Things Readily Apparent (Wherein we say stuff you already knew)

Note to Buck, the second part of the title is meant to be ironic, OK?

While you probably already knew the following:

– Auburn faced South Carolina in the SEC Championship Game last December.  ESPN just learned this yesterday.

– Alshon Jeffrey is kind of a big fella.  EPSN just learned this yesterday.

– The University of Miami is a rogue institution with a cancerous athletic department.  ESPN  just learned this yesterday (the rest of the sports media knew for some time, apparently).

– CTU signs under-sized and over-hyped running backs of questionable intelligence and/or morals (oh and they have all the tenacious endurance of warm playdough.

– Danny Sheridan places bets on the Arbitron numbers for Paul Finebaum’s radio show, and when he’s guessed too high he will go to any length to correct his error.

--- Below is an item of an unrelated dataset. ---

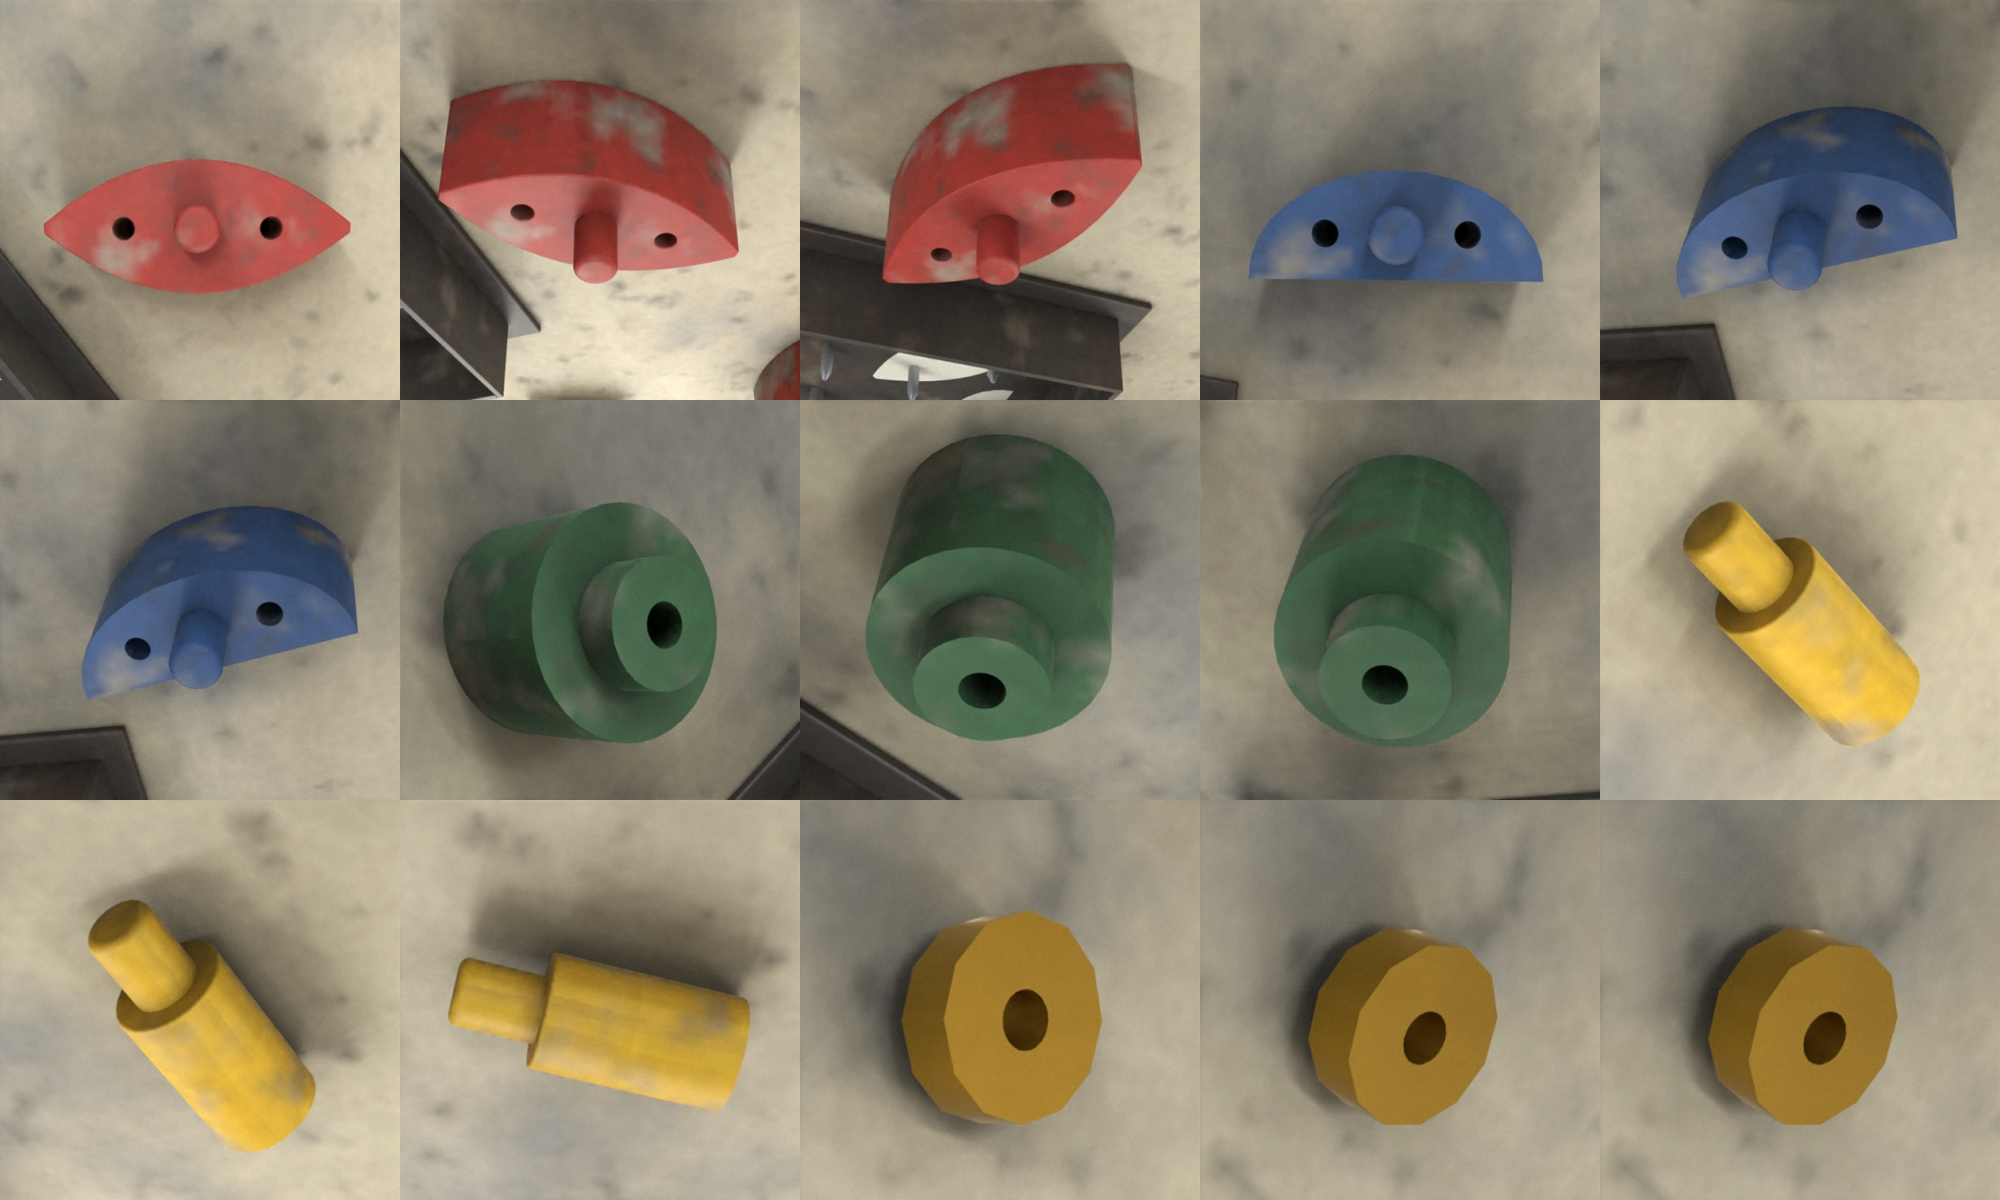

– Nick Saban and the staff are incredible recruiters.  So much so that they are able to overcome competing recruiters armed with snake oil disguised as religion (cough, CTU, cough), bags-o-cash (cough, Auburn, cough), and prostitutes (I’m not even gonna cough: MIAMI), and despite image-killing weakness such as this:

– Blog posts that only link you to other stories elsewhere on the interwebs should be called “Daily Links of Interest” or “Today around the ‘Net” or something, and should never pretend otherwise.